How to Fix A Bad Credit History?

How to Fix A Bad Credit History

You have seen adverts of people claiming they can help you repair your bad credit within no time. Those are just scammers and have no solution to your problem. There are even more likely to make your situation worse. The good news is that you can fix your poor credit score in simple steps.

However, you must understand that cleaning up your bad credit history will not happen within a single day. It is a process that will require your dedication and patience. If you expect miracles to happen, you will be disappointed as soon as you get started.

With that in mind, this piece will take you through the steps you need to take to improve your credit score. But before that, let’s see why it is necessary to clean up a bad credit history.

Why Is Cleaning Up Your Bad Credit History Worth?

In this day and age, your credit history is not only worth to lenders but also to your future employers.

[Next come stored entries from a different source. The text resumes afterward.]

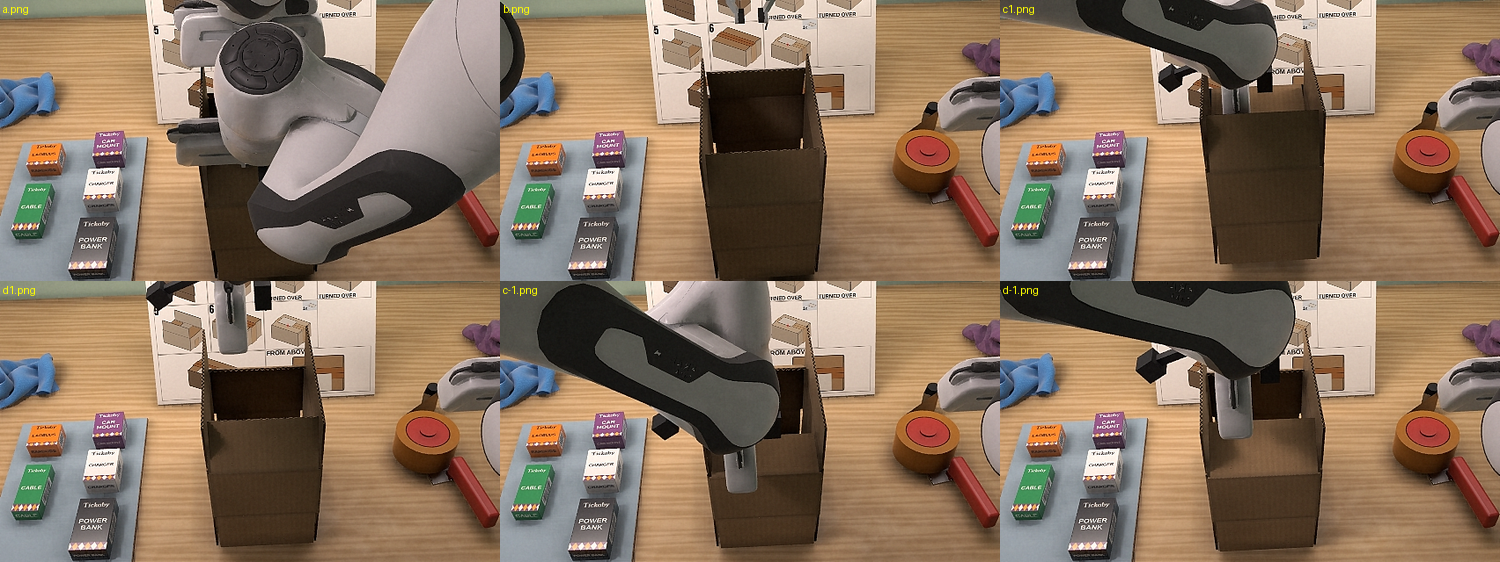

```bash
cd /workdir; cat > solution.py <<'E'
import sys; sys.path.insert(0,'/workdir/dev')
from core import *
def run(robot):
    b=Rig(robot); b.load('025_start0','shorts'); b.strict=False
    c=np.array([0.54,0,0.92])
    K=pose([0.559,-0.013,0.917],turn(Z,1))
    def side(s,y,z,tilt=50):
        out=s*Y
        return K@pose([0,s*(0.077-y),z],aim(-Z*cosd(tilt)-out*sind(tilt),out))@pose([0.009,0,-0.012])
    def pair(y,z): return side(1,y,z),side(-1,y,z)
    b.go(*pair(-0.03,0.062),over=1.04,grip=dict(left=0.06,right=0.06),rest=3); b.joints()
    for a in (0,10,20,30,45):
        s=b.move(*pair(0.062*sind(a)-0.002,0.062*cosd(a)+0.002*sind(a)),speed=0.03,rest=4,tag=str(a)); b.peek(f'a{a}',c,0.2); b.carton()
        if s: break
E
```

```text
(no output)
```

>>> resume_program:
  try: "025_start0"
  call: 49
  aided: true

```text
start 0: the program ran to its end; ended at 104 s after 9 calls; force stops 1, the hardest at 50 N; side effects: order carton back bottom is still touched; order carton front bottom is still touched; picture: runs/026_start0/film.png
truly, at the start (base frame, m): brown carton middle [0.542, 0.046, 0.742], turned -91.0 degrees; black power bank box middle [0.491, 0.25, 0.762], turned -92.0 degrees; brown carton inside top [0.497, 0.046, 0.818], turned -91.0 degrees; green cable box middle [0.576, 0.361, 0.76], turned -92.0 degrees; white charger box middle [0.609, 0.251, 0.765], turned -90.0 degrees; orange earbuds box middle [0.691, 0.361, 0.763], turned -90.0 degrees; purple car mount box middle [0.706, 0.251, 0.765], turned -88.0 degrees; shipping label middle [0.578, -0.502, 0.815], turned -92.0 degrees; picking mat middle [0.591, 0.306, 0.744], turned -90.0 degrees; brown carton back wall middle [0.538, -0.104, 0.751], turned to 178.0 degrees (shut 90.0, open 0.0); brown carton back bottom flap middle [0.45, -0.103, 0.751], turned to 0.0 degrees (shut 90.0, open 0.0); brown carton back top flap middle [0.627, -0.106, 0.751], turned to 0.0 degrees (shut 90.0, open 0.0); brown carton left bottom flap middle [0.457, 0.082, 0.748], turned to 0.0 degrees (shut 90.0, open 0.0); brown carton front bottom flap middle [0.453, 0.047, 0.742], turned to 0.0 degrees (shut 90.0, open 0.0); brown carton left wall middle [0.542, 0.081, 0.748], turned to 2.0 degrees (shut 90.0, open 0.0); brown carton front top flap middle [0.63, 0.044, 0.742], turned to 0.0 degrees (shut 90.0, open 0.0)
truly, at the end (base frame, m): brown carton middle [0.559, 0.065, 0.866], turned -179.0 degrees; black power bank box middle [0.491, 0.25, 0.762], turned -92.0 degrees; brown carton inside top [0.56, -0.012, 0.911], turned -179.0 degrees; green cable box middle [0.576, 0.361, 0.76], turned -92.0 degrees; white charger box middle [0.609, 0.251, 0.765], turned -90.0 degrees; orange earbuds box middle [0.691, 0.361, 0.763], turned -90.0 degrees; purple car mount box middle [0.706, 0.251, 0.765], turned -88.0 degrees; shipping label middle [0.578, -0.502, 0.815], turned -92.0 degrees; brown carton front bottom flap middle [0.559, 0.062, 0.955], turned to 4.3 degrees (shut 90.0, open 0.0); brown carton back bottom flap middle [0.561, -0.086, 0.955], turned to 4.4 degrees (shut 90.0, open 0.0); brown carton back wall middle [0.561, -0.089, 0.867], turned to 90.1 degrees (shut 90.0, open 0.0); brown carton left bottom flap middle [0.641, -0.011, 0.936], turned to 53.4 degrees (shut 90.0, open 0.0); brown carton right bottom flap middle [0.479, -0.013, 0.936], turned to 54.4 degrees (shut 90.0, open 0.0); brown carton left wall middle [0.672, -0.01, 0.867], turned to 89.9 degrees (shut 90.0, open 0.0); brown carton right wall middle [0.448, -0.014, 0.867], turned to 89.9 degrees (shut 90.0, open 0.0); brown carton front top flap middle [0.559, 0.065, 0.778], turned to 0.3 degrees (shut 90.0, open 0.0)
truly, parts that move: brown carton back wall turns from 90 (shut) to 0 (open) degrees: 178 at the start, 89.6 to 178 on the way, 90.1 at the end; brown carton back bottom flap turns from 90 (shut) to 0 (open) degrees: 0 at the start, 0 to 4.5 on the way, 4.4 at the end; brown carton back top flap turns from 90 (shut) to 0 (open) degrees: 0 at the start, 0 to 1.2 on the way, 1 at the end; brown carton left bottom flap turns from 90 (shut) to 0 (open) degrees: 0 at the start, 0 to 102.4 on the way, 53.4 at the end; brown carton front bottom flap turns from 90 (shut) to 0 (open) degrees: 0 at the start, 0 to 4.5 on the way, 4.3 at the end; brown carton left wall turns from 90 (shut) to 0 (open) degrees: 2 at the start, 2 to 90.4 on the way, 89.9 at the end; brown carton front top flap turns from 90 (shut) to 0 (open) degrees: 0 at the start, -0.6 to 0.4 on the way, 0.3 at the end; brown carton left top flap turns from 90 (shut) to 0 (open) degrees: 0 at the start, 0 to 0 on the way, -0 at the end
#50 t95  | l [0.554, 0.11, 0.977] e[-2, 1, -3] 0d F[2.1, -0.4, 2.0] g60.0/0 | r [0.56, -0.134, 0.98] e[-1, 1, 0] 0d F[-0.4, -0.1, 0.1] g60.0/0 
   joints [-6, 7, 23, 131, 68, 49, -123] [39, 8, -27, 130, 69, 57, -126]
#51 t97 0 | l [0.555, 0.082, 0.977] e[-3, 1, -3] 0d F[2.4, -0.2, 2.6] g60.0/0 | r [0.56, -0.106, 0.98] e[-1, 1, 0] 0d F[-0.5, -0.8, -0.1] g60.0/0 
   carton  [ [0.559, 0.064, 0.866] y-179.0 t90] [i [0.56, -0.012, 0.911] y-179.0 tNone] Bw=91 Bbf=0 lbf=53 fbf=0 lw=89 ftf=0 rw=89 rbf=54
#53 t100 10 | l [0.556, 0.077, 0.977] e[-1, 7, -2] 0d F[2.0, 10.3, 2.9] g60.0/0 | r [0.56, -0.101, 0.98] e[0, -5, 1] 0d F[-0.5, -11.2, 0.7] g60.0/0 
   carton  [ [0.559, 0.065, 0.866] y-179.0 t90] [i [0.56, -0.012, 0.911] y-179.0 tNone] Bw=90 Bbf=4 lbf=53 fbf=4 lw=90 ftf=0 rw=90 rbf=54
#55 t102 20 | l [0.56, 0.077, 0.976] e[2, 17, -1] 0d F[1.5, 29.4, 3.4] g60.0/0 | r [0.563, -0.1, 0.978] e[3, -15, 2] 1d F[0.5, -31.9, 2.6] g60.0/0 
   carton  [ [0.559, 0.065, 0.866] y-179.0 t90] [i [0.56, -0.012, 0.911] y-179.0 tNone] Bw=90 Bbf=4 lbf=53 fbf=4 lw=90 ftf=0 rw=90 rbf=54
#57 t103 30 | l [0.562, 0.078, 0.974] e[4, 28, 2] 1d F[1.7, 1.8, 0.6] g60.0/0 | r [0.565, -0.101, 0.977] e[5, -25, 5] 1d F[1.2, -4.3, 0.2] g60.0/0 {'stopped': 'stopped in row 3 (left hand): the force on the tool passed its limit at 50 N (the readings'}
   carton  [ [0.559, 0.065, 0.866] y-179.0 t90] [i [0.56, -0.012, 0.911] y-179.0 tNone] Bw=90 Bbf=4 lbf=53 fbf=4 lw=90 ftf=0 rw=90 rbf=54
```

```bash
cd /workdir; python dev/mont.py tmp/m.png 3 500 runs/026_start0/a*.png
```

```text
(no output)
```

So, don’t be surprised potential bosses requiring to see your credit history before hiring you. No to mention that your credit history also can hurt your day to day life. Basically, your credit score means a lot in today’s world. So, do everything possible to keep it spotlessly clean.

When Your Credit Will Be Pulled

Often your credit report will be used to determine your creditworthiness. For example, a credit company may pull your report when applying for a card. A mortgage company will use your report to decide if you qualify for a mortgage.

Apart from companies pulling your report when you need financial support, there are other reasons that may trigger them to ask for your report. 

  • Applying for a job: Today it is common for employers to pull applicant’s credit reports. But why? Employers believe that if you are responsible for handling your credit, you will also be a responsible employee. So, if you happen to have a bad credit history, that automatically means no job for you.
  • Auto insurance: To auto insurance companies, bad credit is equated to risk. This means the lower the score you have, the higher the risk they take on when insuring you. Additionally, this means you must be ready to pay for higher insurance premiums rate. Are you prepared to pay a higher premium rate while you can clean up your score? Of course not.
  • Renting a property: Bad credit histories often will piss off most rental management companies. You will find some companies making it mandatory for new tenants to produce their credit reports in advance. These companies believe how you handle your credit account, and pay bills is going to be reflected in how you will pay rent. So, if you happen to have a bad report, that automatically means your chances of renting a quality home are low.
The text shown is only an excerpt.